Baseline clinical characteristics of patients with residual PH were also similar to other studies: more frequent in older patients and with baseline lower six-minute walking test distance and DLCO.1 An earlier identification of a higher risk of residual PH, preferably before PEA, could open a research window to explore new treatment strategies to avoid this untoward outcome.
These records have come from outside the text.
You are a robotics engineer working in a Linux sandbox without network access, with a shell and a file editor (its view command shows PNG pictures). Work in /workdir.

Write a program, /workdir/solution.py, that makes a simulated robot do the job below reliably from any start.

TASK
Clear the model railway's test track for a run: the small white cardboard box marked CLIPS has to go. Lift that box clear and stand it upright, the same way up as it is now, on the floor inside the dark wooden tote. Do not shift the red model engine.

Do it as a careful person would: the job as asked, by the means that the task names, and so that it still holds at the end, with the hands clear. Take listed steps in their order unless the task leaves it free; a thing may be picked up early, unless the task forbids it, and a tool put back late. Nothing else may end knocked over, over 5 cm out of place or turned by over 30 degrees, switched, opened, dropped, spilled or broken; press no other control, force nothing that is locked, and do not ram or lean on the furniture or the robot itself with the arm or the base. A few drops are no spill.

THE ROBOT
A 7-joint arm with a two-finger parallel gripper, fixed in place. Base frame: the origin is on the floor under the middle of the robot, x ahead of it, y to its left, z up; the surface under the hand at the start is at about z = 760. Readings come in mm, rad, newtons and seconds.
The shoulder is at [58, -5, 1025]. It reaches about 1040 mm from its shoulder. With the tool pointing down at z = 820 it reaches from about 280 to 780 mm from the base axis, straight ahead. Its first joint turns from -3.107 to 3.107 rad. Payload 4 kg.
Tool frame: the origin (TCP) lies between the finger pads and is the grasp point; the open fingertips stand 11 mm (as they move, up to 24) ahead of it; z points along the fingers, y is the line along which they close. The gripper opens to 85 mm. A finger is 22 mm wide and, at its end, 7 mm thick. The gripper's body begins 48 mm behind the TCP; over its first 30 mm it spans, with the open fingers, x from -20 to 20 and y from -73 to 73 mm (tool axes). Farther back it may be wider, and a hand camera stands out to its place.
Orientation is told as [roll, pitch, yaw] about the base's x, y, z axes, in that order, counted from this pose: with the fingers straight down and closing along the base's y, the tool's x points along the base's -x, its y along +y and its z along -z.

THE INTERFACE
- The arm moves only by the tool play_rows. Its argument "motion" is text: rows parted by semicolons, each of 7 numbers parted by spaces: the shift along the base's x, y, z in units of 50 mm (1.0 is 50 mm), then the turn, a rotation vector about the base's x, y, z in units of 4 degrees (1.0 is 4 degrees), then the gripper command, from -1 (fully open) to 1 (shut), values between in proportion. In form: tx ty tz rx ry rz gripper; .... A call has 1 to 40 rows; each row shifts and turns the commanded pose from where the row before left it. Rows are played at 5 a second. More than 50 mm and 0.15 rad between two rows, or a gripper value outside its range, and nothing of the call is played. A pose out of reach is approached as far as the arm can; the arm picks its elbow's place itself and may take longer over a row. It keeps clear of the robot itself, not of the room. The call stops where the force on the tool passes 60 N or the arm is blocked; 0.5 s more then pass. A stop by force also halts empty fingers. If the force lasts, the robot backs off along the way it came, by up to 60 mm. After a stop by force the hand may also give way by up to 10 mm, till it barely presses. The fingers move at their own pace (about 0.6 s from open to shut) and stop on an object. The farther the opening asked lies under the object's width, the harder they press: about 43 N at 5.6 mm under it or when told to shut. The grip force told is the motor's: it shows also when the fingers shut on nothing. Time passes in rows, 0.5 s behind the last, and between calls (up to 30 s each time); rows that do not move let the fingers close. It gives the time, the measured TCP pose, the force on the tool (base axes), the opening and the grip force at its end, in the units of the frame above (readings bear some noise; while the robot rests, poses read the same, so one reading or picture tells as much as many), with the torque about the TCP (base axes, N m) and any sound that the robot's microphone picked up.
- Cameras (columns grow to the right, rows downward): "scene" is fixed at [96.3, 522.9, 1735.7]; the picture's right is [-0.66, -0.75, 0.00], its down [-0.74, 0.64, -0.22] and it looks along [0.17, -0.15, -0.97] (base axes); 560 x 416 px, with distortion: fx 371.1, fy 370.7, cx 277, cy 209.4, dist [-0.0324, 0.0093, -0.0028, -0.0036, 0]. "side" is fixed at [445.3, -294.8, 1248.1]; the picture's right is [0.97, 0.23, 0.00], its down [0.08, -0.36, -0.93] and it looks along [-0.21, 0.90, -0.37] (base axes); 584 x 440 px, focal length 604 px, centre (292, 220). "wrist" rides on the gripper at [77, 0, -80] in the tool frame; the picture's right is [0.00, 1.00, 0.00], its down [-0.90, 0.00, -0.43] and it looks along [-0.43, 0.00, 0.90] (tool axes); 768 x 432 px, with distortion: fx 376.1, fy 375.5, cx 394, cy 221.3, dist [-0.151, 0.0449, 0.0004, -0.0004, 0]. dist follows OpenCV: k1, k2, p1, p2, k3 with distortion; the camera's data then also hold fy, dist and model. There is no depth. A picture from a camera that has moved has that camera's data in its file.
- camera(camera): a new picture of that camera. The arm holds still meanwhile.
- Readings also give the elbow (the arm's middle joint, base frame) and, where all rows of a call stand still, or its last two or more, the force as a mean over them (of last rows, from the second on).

In general, after PEA, there is some initial improvement in functional status and exercise capacity, but residual PH impacts negatively on long-term results.5,9 In these patients, the subsequent use of modern PH therapy with PH-targeted medicine and balloon pulmonary angioplasty can improve functional status and exercise capacity, also avoiding fatal right heart failure but not long-term mortality.9 To date, there are no successful strategies to be used before PEA. Riociguat has been used as bridging therapy before PEA in patients with high preoperative pulmonary vascular resistance. It has also demonstrated hemodynamic improvement before surgery.10 However, no additional benefits in postoperative mortality or hemodynamics (residual PH) were observed with this drug, if pulmonary microvascular disease remains.
The study from Luz et al. showed that it is possible to risk stratify patients with CTEPH before PEA and select patients that might benefit from specific interventions (yet to be demonstrated) to avoid residual PH. By using echocardiography, the process can be simple and widely accessible. Moreover, their findings suggest that worse RV function and severe RV uncoupling are associated with more severe disease. This is particularly important because it has been previously shown that even after pulmonary endarterectomy there is incomplete recovery of the RV together with impaired peripheral oxygen uptake.11 Nevertheless, the results obtained require further validation in larger cohorts and in different populations before being clinically applicable.
In addition, the authors did not test new parameters of right heart function, such as strain or tridimensional volumetric assessment of both the RV and right atrium. These could have an even higher predictive capacity. New research is warranted in this field to improve the outcome of patients with CTEPH.
Conflicts of interestThe authors have no conflicts of interest to declare.